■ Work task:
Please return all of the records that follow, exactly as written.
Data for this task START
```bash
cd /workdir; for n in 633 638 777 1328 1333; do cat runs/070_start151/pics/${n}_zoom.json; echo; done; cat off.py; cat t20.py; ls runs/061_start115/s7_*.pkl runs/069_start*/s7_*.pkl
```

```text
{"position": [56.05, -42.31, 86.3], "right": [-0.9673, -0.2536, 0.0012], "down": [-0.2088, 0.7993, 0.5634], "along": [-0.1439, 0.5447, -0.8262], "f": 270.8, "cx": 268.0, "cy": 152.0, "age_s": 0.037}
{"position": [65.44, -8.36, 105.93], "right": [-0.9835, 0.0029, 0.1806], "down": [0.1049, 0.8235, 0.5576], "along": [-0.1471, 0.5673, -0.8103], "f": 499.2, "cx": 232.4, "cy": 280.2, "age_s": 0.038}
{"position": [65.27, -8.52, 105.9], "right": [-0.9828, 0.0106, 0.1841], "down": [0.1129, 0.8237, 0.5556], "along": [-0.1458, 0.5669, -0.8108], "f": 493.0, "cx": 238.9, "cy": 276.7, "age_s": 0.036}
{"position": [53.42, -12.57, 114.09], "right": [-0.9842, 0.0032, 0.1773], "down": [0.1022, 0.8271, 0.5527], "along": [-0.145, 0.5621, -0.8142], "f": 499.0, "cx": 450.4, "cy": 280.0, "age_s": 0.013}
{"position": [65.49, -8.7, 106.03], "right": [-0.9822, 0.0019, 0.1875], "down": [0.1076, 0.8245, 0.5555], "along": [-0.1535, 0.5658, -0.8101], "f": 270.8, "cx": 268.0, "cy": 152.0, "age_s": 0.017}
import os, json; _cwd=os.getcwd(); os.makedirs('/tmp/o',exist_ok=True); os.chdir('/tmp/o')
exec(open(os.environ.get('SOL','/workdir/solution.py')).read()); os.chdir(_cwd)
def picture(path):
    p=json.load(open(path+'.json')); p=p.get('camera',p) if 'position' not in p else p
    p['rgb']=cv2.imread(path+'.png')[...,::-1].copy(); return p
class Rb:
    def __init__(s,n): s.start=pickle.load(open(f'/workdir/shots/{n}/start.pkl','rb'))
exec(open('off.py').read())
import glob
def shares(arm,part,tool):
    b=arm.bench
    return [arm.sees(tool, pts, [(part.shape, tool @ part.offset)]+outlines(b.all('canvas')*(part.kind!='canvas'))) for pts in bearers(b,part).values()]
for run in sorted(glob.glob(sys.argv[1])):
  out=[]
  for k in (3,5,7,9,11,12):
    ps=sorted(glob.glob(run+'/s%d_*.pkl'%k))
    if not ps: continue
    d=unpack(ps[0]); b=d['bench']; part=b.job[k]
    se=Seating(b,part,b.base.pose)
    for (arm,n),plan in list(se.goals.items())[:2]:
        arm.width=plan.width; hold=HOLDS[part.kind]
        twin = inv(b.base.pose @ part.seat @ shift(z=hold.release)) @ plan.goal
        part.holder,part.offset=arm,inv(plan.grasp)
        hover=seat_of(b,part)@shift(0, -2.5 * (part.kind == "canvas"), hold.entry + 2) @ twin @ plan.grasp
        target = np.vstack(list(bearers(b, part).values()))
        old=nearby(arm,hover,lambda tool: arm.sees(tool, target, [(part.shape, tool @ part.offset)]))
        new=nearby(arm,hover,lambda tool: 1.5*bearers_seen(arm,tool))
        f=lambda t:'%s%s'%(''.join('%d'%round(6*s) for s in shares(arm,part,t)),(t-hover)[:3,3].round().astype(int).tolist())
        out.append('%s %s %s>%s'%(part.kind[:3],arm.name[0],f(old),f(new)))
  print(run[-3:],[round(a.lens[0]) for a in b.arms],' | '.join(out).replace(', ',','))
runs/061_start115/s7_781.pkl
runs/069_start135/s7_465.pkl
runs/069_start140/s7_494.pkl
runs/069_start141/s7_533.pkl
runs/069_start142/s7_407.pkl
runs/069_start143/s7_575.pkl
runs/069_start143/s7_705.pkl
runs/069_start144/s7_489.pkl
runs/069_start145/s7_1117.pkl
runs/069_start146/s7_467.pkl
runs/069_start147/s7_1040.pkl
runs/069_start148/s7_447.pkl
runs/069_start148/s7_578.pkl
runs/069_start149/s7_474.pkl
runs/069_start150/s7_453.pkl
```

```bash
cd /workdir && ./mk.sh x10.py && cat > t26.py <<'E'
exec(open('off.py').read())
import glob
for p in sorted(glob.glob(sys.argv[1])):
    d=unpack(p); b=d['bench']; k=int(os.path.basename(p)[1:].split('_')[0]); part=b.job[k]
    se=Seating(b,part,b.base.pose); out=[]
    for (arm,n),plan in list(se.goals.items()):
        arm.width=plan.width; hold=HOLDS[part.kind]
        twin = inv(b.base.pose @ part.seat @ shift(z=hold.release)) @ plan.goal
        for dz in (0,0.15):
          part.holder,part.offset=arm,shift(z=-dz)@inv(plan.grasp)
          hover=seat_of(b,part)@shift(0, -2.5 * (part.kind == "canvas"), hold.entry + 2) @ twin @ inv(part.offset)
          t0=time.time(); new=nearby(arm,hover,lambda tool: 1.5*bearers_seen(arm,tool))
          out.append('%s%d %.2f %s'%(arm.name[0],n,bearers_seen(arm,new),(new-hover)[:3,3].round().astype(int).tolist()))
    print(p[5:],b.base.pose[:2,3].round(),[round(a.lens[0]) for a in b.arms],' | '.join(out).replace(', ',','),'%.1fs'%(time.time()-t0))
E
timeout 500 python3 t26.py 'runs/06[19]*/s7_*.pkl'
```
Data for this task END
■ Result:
```bash
cd /workdir; for n in 633 638 777 1328 1333; do cat runs/070_start151/pics/${n}_zoom.json; echo; done; cat off.py; cat t20.py; ls runs/061_start115/s7_*.pkl runs/069_start*/s7_*.pkl
```

```text
{"position": [56.05, -42.31, 86.3], "right": [-0.9673, -0.2536, 0.0012], "down": [-0.2088, 0.7993, 0.5634], "along": [-0.1439, 0.5447, -0.8262], "f": 270.8, "cx": 268.0, "cy": 152.0, "age_s": 0.037}
{"position": [65.44, -8.36, 105.93], "right": [-0.9835, 0.0029, 0.1806], "down": [0.1049, 0.8235, 0.5576], "along": [-0.1471, 0.5673, -0.8103], "f": 499.2, "cx": 232.4, "cy": 280.2, "age_s": 0.038}
{"position": [65.27, -8.52, 105.9], "right": [-0.9828, 0.0106, 0.1841], "down": [0.1129, 0.8237, 0.5556], "along": [-0.1458, 0.5669, -0.8108], "f": 493.0, "cx": 238.9, "cy": 276.7, "age_s": 0.036}
{"position": [53.42, -12.57, 114.09], "right": [-0.9842, 0.0032, 0.1773], "down": [0.1022, 0.8271, 0.5527], "along": [-0.145, 0.5621, -0.8142], "f": 499.0, "cx": 450.4, "cy": 280.0, "age_s": 0.013}
{"position": [65.49, -8.7, 106.03], "right": [-0.9822, 0.0019, 0.1875], "down": [0.1076, 0.8245, 0.5555], "along": [-0.1535, 0.5658, -0.8101], "f": 270.8, "cx": 268.0, "cy": 152.0, "age_s": 0.017}
import os, json; _cwd=os.getcwd(); os.makedirs('/tmp/o',exist_ok=True); os.chdir('/tmp/o')
exec(open(os.environ.get('SOL','/workdir/solution.py')).read()); os.chdir(_cwd)
def picture(path):
    p=json.load(open(path+'.json')); p=p.get('camera',p) if 'position' not in p else p
    p['rgb']=cv2.imread(path+'.png')[...,::-1].copy(); return p
class Rb:
    def __init__(s,n): s.start=pickle.load(open(f'/workdir/shots/{n}/start.pkl','rb'))
exec(open('off.py').read())
import glob
def shares(arm,part,tool):
    b=arm.bench
    return [arm.sees(tool, pts, [(part.shape, tool @ part.offset)]+outlines(b.all('canvas')*(part.kind!='canvas'))) for pts in bearers(b,part).values()]
for run in sorted(glob.glob(sys.argv[1])):
  out=[]
  for k in (3,5,7,9,11,12):
    ps=sorted(glob.glob(run+'/s%d_*.pkl'%k))
    if not ps: continue
    d=unpack(ps[0]); b=d['bench']; part=b.job[k]
    se=Seating(b,part,b.base.pose)
    for (arm,n),plan in list(se.goals.items())[:2]:
        arm.width=plan.width; hold=HOLDS[part.kind]
        twin = inv(b.base.pose @ part.seat @ shift(z=hold.release)) @ plan.goal
        part.holder,part.offset=arm,inv(plan.grasp)
        hover=seat_of(b,part)@shift(0, -2.5 * (part.kind == "canvas"), hold.entry + 2) @ twin @ plan.grasp
        target = np.vstack(list(bearers(b, part).values()))
        old=nearby(arm,hover,lambda tool: arm.sees(tool, target, [(part.shape, tool @ part.offset)]))
        new=nearby(arm,hover,lambda tool: 1.5*bearers_seen(arm,tool))
        f=lambda t:'%s%s'%(''.join('%d'%round(6*s) for s in shares(arm,part,t)),(t-hover)[:3,3].round().astype(int).tolist())
        out.append('%s %s %s>%s'%(part.kind[:3],arm.name[0],f(old),f(new)))
  print(run[-3:],[round(a.lens[0]) for a in b.arms],' | '.join(out).replace(', ',','))
runs/061_start115/s7_781.pkl
runs/069_start135/s7_465.pkl
runs/069_start140/s7_494.pkl
runs/069_start141/s7_533.pkl
runs/069_start142/s7_407.pkl
runs/069_start143/s7_575.pkl
runs/069_start143/s7_705.pkl
runs/069_start144/s7_489.pkl
runs/069_start145/s7_1117.pkl
runs/069_start146/s7_467.pkl
runs/069_start147/s7_1040.pkl
runs/069_start148/s7_447.pkl
runs/069_start148/s7_578.pkl
runs/069_start149/s7_474.pkl
runs/069_start150/s7_453.pkl
```

```bash
cd /workdir && ./mk.sh x10.py && cat > t26.py <<'E'
exec(open('off.py').read())
import glob
for p in sorted(glob.glob(sys.argv[1])):
    d=unpack(p); b=d['bench']; k=int(os.path.basename(p)[1:].split('_')[0]); part=b.job[k]
    se=Seating(b,part,b.base.pose); out=[]
    for (arm,n),plan in list(se.goals.items()):
        arm.width=plan.width; hold=HOLDS[part.kind]
        twin = inv(b.base.pose @ part.seat @ shift(z=hold.release)) @ plan.goal
        for dz in (0,0.15):
          part.holder,part.offset=arm,shift(z=-dz)@inv(plan.grasp)
          hover=seat_of(b,part)@shift(0, -2.5 * (part.kind == "canvas"), hold.entry + 2) @ twin @ inv(part.offset)
          t0=time.time(); new=nearby(arm,hover,lambda tool: 1.5*bearers_seen(arm,tool))
          out.append('%s%d %.2f %s'%(arm.name[0],n,bearers_seen(arm,new),(new-hover)[:3,3].round().astype(int).tolist()))
    print(p[5:],b.base.pose[:2,3].round(),[round(a.lens[0]) for a in b.arms],' | '.join(out).replace(', ',','),'%.1fs'%(time.time()-t0))
E
timeout 500 python3 t26.py 'runs/06[19]*/s7_*.pkl'
```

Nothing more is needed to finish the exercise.